Question

If A is a 3x3 Matrix such that \(|5 \cdot \text{adj}(A)| = 5, \text{ then } |A|\) is equal to

• A. \(\pm 1\)
• B. \(\pm \frac{1}{5}\)
• C. \(\pm \frac{1}{25}\)
• D. \(\pm 5\)

Answer 1

The Correct Option is B

The property states that for any square matrix A, \(|\text{adj}(A)| = |A|^{n-1}\), where n is the order of matrix A. 
In this case, A is a 3x3 matrix. 
So, \(|\text{adj}(A)| = |A|^{3-1} = |A|^2\)

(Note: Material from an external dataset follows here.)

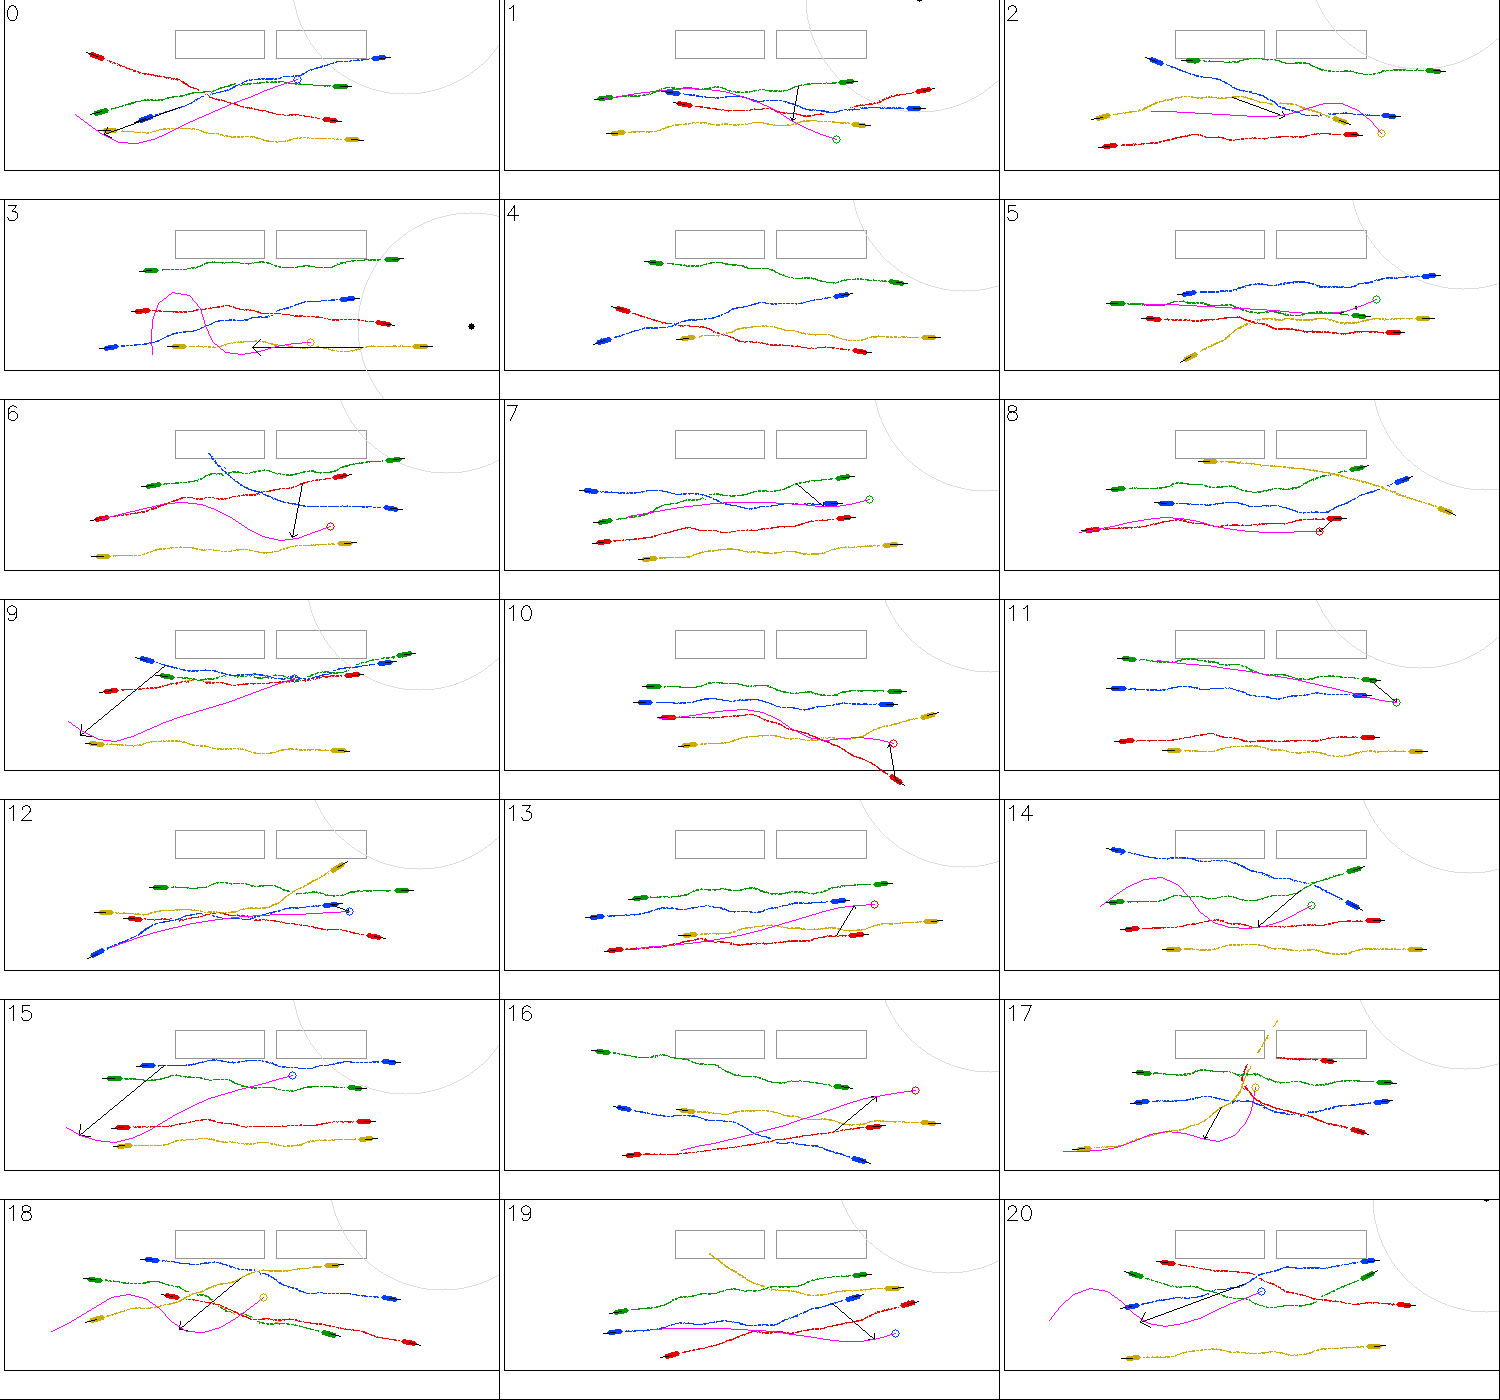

From the given equation, \(|5 \cdot \text{adj}(A)| = 5\), we can substitute\( |adj A| \)with \(|A|^2 : |5A|^2 = 5\)
Taking the square root of both sides, we have: \(|5A| = \pm \sqrt{5}\) 
Now, we know that \(|cA| = c^n |A|,\) where c is a constant and n is the order of matrix A. 
In this case, n = 3, 
so we can write:
 \(5^n |A| = \pm \sqrt{5} \cdot 5^3 |A|\)
=\(\pm \sqrt{5} \cdot 125 |A|\)
= \(\pm \sqrt{5} \cdot |A|\)
= \(\pm \frac{\sqrt{5}}{125}.\)
Simplifying the expression, we have:
 \(|A| = \pm \sqrt{\frac{1}{25}} \quad \text{and} \quad |A| = \pm \frac{1}{5}\)
Therefore, \(|A|\) is equal to \(\pm \frac{1}{5}\) (option B).